Future Directions: The structures and biophysical properties of G-quadruplexes formed by the sequence TTAGGG are being intensively investigated. While the existence in live cells and potential biological roles of the human telomeric quadruplex are still being debated, the damage response observed in cancer cells treated with quadruplex-binding/inducing ligands, indeed, is consistent with cell kill mechanisms triggered by G-quadruplex formation. The shortening of the telomeres with each replication cycle limits the life span of normal cells. By contrast, in the majority of tumors, the telomeres are efficiently restored due to overexpressed telomerase, the reverse transcriptase involved in telomere elongation, rendering cancer cells immortal. One way to intercept the unlimited proliferation of cancer cells, therefore, would be to inhibit telomerase-catalyzed strand elongation with small molecules that stabilize the G-quadruplex form of the DNA single-stranded terminus. The vast majority of G-quadruplex-binding molecules are reversible binders containing planar moieties that associate with the G-tetrad via p-stacking interactions, and comparatively few approaches of targeting the human telomeres with agents that form covalent adducts have been reported. This project will develop platinum–intercalator conjugates as G-quadruplex-specific agents. Specifically, the G-quadruplex-forming sequences of the telomeric DNA 3’ overhang and the hTERC RNA in telomerase will be targeted. The utility of these agents as irreversible G-quadruplex trapping agents for biological and therapeutic applications is being be explored.

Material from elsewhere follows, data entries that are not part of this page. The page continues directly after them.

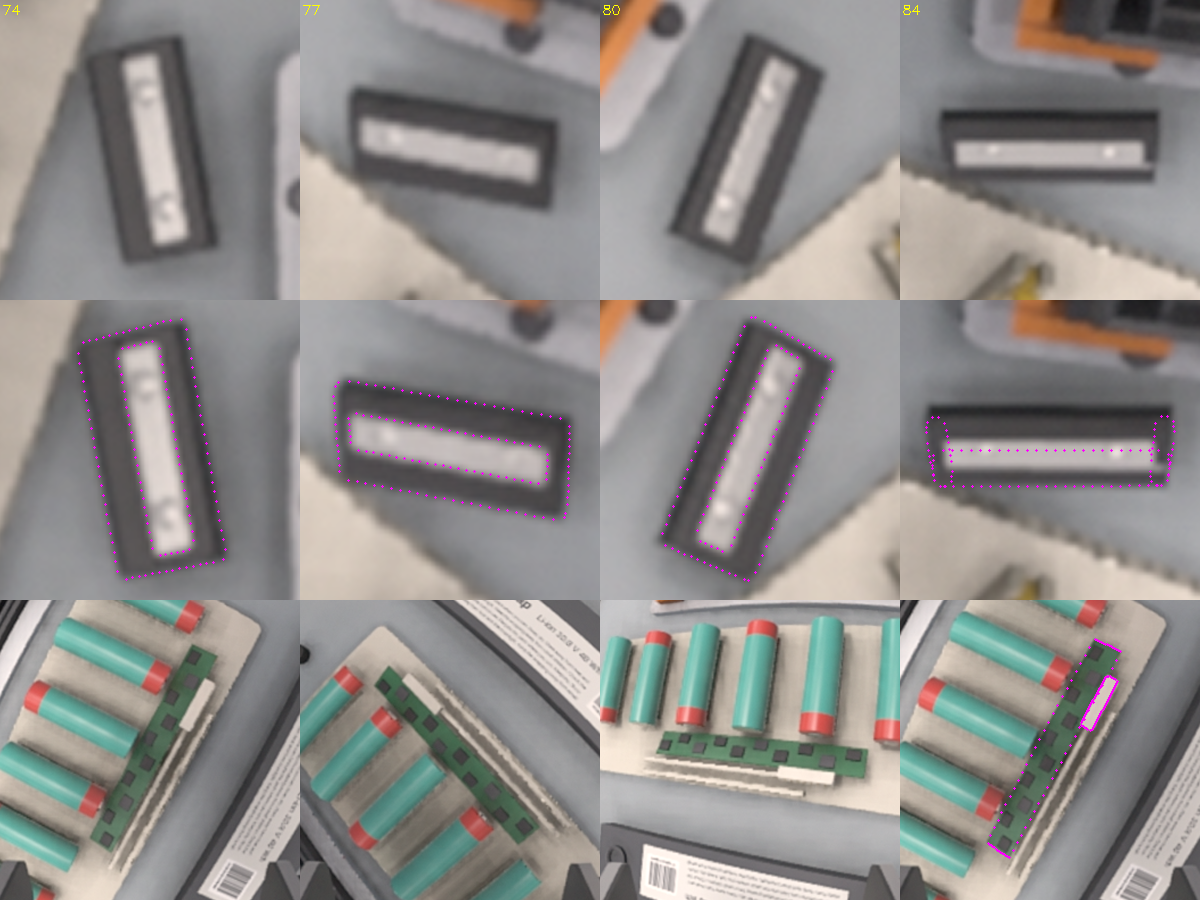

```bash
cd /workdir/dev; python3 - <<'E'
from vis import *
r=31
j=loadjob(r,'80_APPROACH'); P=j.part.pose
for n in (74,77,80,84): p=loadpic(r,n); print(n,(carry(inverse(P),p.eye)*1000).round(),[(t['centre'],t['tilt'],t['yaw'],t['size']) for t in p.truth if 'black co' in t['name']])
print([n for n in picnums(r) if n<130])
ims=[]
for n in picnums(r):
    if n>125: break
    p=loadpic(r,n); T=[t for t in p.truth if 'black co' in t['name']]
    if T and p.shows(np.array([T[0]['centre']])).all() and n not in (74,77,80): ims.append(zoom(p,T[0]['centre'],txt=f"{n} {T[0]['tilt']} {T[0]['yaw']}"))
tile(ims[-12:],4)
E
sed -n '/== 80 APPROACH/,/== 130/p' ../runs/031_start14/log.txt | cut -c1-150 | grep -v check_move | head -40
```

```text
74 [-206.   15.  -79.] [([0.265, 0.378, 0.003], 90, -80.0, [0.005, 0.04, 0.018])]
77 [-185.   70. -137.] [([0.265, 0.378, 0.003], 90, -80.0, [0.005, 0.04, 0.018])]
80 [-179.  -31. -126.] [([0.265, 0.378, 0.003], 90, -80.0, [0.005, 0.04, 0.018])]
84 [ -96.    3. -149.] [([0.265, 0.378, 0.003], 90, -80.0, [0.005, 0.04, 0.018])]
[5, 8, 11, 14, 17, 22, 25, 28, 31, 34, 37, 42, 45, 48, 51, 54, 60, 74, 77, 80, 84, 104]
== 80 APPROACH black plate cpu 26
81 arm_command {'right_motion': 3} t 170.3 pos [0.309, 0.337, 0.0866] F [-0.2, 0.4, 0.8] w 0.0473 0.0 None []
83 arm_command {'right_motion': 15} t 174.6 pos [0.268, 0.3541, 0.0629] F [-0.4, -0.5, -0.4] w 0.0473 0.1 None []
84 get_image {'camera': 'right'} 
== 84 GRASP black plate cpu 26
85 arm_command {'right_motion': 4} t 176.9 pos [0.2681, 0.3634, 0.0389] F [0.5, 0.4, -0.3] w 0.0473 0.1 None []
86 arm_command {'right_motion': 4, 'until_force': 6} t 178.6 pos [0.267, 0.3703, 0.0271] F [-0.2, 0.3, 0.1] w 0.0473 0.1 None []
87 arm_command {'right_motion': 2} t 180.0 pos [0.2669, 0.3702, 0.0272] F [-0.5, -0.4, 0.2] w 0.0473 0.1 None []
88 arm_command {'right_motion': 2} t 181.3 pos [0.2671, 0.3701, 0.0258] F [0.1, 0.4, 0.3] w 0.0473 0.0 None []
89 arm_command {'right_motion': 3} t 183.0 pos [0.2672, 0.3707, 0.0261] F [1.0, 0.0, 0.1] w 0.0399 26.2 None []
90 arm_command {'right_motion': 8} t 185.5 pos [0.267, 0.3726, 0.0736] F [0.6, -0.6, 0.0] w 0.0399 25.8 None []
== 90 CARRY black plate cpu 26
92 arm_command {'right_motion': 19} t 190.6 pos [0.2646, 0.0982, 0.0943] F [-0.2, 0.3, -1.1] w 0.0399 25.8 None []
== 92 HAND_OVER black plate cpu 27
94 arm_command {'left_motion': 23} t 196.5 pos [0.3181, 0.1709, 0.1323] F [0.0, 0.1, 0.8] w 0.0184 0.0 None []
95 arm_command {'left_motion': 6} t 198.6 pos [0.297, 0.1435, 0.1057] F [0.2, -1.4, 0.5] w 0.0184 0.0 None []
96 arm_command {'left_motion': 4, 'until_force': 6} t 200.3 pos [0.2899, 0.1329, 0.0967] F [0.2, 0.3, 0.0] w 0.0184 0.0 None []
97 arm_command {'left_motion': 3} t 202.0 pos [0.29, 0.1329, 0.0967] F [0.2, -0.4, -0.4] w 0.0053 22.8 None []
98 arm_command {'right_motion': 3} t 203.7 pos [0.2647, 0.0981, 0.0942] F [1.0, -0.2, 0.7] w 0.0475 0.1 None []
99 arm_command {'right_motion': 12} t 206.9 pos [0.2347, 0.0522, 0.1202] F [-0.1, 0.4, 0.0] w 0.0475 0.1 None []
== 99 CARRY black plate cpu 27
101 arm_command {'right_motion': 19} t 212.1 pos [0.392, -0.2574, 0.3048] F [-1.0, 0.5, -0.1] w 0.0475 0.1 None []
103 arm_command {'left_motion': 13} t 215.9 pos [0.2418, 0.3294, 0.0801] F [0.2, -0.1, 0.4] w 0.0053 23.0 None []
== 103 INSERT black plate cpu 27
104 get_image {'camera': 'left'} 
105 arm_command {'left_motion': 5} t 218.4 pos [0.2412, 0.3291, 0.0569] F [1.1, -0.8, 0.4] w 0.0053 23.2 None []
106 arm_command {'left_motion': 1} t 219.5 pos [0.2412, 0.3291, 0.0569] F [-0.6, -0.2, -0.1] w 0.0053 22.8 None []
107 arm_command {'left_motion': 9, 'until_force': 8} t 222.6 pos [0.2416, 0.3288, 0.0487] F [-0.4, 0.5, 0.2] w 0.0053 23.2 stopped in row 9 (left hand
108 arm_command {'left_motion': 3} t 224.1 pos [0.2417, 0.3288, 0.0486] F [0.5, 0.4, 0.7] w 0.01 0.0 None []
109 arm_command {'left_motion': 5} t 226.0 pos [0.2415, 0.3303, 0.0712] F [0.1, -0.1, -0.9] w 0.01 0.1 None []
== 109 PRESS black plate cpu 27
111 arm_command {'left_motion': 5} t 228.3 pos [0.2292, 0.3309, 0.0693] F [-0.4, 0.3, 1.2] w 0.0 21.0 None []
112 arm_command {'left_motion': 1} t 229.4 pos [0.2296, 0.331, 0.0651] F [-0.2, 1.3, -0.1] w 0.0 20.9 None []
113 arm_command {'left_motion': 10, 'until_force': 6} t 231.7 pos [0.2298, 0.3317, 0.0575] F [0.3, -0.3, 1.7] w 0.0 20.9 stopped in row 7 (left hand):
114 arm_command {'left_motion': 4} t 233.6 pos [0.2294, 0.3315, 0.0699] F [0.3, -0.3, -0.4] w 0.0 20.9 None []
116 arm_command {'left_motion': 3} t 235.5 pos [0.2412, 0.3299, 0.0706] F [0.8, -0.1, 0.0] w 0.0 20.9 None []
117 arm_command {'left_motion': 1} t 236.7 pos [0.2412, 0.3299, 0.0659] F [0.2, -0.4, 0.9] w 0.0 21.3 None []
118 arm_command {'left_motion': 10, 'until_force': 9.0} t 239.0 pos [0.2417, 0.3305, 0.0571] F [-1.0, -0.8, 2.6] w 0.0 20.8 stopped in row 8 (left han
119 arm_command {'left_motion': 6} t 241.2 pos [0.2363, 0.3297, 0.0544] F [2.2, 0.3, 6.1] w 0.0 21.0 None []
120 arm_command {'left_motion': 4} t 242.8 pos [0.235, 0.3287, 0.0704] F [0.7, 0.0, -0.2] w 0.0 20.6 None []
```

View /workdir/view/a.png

Cationic Gold(I) Complexes Derived From PT-ACRAMTU
Summary: As an extension of our synthetic studies on platinum-acridines we have generated gold(I) analogues of PT-ACRAMTU (2009). These compounds are only moderately cytotoxic in cancer cell lines but were found to be potent and selective inhibitors of Mycobacterium tuberculosis in a high-throughput screen performed by the Tuberculosis Antimicrobial Acquisition and Coordinating Facility (TAACF) of the National Institute of Allergy and Infectious Diseases (NIAID). Future work on this project will establish SAR within this class of compounds and explore the possibility of turning these agents into cancer chemotherapies directed at the mitochondrial selenium-containing enzyme thioredoxin reductase, a potential target of gold-based anticancer agents.